Steely Dan said:You can either have up-type quarks be a linear superposition of u, c, t or down-type quarks be a linear superposition of d, s, b, but not both (at least, not without changing the CKM framework).
MarekS said:I can't see why I can't have both. Also, I don't actually understand why a down-type quark is a linear superposition of down-type quarks when the interaction takes from a down-type quark to an up-type quark (and vice versa). I think it would make sense for an up-type quark to be a linear superposition of down-type quarks. For instance,
u'=V_ud*d+V_us*s+V_ub*b
Then, in a weak interaction, the up quark, u', changes to a d, s, or b because it can as it is part d, s, and b.
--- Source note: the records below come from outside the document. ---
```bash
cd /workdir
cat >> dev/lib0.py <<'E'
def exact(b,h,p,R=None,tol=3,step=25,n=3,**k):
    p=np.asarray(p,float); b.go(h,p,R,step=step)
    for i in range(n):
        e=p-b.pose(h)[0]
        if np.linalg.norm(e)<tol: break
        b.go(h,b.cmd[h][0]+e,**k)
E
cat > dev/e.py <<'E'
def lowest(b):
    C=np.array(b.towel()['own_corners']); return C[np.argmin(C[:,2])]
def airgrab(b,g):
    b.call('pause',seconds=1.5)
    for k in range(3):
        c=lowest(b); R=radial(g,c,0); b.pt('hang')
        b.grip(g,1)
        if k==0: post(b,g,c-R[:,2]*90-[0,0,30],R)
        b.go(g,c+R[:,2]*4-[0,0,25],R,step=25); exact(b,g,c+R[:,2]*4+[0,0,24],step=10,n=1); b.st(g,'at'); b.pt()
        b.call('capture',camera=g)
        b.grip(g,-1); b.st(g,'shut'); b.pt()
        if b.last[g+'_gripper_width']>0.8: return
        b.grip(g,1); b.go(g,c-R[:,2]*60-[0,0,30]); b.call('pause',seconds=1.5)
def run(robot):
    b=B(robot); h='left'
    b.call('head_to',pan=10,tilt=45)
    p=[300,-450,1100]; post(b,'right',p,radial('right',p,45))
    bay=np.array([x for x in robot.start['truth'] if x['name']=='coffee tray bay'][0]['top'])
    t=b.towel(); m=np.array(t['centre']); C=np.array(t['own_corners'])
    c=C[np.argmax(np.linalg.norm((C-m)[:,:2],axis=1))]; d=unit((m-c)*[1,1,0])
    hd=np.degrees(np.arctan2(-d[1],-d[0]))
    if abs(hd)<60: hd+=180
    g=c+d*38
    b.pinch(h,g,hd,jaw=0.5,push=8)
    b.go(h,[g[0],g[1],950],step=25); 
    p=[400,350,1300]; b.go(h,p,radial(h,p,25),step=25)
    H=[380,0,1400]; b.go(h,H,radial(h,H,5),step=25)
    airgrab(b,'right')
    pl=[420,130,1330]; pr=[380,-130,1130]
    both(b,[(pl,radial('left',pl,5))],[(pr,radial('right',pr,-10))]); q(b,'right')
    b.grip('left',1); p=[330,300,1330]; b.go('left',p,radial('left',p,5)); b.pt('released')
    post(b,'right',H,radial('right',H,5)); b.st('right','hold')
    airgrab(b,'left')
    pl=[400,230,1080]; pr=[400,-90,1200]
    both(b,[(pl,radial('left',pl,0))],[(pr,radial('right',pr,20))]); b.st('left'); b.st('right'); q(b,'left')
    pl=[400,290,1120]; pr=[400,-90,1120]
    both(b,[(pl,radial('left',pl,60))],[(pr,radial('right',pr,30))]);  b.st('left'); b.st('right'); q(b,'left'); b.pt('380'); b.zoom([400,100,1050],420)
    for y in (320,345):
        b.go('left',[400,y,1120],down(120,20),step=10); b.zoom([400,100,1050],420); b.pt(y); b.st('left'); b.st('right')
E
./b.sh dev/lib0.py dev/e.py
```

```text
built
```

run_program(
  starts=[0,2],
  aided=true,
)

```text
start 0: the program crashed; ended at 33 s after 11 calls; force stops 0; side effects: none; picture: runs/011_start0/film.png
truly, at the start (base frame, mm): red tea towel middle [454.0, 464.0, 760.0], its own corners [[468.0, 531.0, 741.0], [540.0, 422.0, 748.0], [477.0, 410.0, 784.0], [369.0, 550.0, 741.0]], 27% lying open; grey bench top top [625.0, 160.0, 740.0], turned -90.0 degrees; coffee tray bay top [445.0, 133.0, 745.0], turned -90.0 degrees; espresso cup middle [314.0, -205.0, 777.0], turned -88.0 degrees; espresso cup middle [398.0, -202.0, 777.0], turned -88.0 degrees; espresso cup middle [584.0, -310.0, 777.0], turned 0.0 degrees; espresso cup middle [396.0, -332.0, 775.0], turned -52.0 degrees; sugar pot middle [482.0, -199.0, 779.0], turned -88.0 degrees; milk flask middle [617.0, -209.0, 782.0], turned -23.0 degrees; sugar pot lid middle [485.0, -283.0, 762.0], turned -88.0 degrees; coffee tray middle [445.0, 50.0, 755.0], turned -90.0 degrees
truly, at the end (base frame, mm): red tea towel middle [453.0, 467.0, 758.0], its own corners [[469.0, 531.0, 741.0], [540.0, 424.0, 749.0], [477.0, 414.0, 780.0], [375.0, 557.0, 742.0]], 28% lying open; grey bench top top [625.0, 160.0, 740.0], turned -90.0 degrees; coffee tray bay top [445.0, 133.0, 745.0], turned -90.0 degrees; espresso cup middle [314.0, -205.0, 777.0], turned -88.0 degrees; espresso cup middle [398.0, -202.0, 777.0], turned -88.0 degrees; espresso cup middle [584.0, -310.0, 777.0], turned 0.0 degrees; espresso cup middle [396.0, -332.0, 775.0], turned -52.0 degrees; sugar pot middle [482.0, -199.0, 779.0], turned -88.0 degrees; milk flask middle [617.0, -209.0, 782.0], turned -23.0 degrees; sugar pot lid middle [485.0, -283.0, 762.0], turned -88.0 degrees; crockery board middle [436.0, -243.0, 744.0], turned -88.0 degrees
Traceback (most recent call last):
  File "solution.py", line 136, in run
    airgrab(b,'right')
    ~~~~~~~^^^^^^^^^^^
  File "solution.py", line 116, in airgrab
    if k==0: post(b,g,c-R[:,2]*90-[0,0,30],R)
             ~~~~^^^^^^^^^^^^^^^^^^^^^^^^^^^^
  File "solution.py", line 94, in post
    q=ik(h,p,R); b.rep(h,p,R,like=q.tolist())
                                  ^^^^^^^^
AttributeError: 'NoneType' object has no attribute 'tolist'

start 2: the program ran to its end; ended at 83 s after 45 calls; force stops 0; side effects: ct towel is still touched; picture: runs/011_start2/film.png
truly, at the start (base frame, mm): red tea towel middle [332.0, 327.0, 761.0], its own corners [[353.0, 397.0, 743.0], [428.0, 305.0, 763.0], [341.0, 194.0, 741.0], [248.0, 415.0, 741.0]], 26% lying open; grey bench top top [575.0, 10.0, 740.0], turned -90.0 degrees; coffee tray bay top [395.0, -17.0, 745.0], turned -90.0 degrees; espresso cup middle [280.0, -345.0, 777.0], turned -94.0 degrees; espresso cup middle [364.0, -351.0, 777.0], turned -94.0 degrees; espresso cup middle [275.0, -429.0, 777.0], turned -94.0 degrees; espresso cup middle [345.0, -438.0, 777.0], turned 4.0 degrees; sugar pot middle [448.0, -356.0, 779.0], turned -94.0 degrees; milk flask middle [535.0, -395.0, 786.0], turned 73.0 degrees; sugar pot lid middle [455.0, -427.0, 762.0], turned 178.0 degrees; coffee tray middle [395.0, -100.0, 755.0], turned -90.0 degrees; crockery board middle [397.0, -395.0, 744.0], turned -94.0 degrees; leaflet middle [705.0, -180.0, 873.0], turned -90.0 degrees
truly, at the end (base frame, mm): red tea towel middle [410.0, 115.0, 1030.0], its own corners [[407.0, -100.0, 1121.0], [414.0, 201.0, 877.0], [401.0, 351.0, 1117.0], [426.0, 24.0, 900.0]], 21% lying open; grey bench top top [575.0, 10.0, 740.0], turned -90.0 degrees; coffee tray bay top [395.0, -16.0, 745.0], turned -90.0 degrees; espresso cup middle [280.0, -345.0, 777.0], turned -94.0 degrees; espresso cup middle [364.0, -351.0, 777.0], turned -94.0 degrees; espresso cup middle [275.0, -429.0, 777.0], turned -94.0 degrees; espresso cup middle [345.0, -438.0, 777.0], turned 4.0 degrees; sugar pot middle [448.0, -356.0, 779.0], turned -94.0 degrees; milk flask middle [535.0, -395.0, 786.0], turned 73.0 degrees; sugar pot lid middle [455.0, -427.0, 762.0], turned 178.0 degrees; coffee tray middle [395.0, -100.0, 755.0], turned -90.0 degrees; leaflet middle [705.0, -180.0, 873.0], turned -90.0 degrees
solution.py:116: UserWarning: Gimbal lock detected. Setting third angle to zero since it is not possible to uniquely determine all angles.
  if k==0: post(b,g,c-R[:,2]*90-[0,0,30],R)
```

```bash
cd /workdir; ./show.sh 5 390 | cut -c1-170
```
The CKM (Cabibbo-Kobayashi-Maskawa) matrix is a unitary matrix used in the Standard Model of particle physics to describe the mixing of quark flavors. It relates the weak eigenstates of the up, down, and strange quarks to the mass eigenstates, and it is an important factor in understanding the behavior of quarks in interactions involving the weak force.
The weak eigenstates are the up, down, and strange quarks, which are the three lightest of the six known quarks. They are called eigenstates because they are the states in which the quarks have definite masses and charge, and they are the states that are used to describe the behavior of quarks in interactions involving the weak force.
The CKM matrix is responsible for CP (charge-parity) violation, an important phenomenon in particle physics where a particle and its antiparticle behave differently. The matrix contains complex phases that cause the weak interactions to violate CP symmetry, which is a fundamental symmetry of the Standard Model.
The elements of the CKM matrix are determined through measurements of various particle decays and interactions, such as B meson decays. These measurements are then used to fit the parameters of the matrix, which can then be used to predict the outcomes of other decays and interactions.
Yes, there are several proposed extensions to the CKM matrix, such as the 3-3-1 model and the Minimal Supersymmetric Standard Model (MSSM). These extensions introduce additional quarks and/or new physics beyond the Standard Model, and they aim to explain some of the unresolved questions in particle physics, such as the origin of matter-antimatter asymmetry.